I hate that I can’t write about this without crying.

Losing weight sucks.

Anyone who tells you that losing weight is easy is lying to you. They’re trying to sell you something, or they’re trying to make you feel like shit because they’re an asshole.

Between cardio activity and weights, I’ve probably spent 15-20 hours per week on physical activities in the last two years. It’s like a part-time job. I write down everything I eat. Everything. And then I count the calories and wish I could have a beer, but not today.

I know I’m lucky. I have that kind of time I can invest into physical activity. I also know that my 15-20 hours a week is nothing compared to the time invested by people who are professionally good-looking. You know, the people we constantly get told we should look like, as if they are the true norm. There are a lot of people out there who literally do not have that kind of time; they have multiple jobs, they have kids, they have responsibilities that don’t let them go ride around on their bicycle for two hours a night. And there are also people who just would rather spend their time doing something else, and I sure can’t blame them for that. The only reason I’ve managed to keep doing it is because I like biking and kung fu.

I hate writing down everything I eat. I hate counting calories. I can’t blame anyone who doesn’t want to put themselves through that either. I don’t feel like I have a right to demand that my fellow human beings are miserable.
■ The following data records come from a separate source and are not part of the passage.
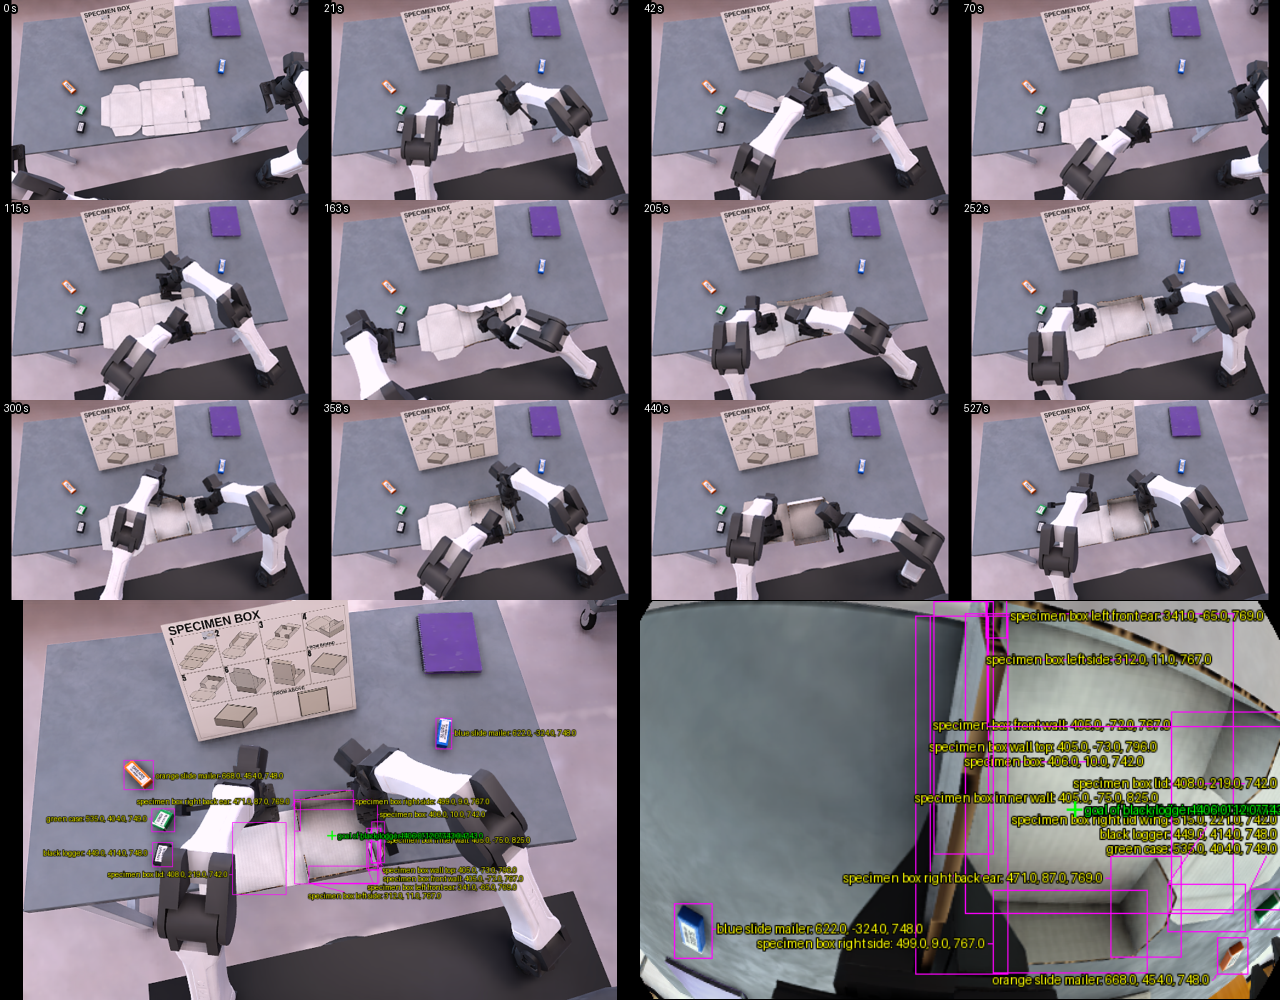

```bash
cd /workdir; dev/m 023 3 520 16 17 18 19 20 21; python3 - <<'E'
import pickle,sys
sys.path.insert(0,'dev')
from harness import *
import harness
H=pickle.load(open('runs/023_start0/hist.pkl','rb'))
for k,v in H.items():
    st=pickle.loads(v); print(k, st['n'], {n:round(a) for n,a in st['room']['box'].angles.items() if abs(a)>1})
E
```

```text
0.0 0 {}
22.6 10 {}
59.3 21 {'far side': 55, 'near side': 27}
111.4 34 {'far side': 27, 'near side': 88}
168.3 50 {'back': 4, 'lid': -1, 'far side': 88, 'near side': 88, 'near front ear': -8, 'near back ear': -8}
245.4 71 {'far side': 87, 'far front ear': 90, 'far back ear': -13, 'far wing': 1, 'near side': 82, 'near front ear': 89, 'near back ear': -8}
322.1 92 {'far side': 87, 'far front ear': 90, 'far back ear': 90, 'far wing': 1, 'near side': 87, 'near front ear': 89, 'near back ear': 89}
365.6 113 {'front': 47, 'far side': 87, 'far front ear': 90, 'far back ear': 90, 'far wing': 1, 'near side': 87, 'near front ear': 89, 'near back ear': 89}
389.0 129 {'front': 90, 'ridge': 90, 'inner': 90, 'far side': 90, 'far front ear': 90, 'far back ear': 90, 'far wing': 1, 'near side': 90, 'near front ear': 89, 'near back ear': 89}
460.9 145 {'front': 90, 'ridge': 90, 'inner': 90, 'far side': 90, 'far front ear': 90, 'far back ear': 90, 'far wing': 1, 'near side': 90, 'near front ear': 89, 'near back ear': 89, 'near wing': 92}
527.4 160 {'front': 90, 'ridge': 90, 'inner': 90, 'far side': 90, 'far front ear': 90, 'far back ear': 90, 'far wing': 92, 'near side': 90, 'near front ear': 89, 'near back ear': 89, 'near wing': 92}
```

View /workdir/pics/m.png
I could probably lose weight faster, but I’m human, and there are days where I decide that if I get hit by a bus tomorrow, I don’t want to die regretting the fact that I didn’t try the red velvet cake. If anyone has a problem with that, they’re welcome to fuck themselves.

Losing weight sucks.

This is the part that sucks the most: it doesn’t magically make you love yourself. You still look in the mirror and hate the same things about yourself that you hated 20, 40, 70 pounds ago. Losing weight is a slow motion process of punctuated equilibrium. You don’t even realize anything has changed about your body until you look at old pictures. Maybe then you can feel like there’s been some kind of improvement (however you judge that) but then it’s back to the same you in the same mirror and the million things you wish were just different.

If I just lose some weight then I’ll… is one of the dumbest phrases ever spoken. It’s a lie, and an excuse. If you’re not brave enough to do something now, you won’t be when you weigh less.

Because there’s still all the shit in your head, years upon years of the world teaching you to hate yourself, and that’s harder to lose than every spare pound you have.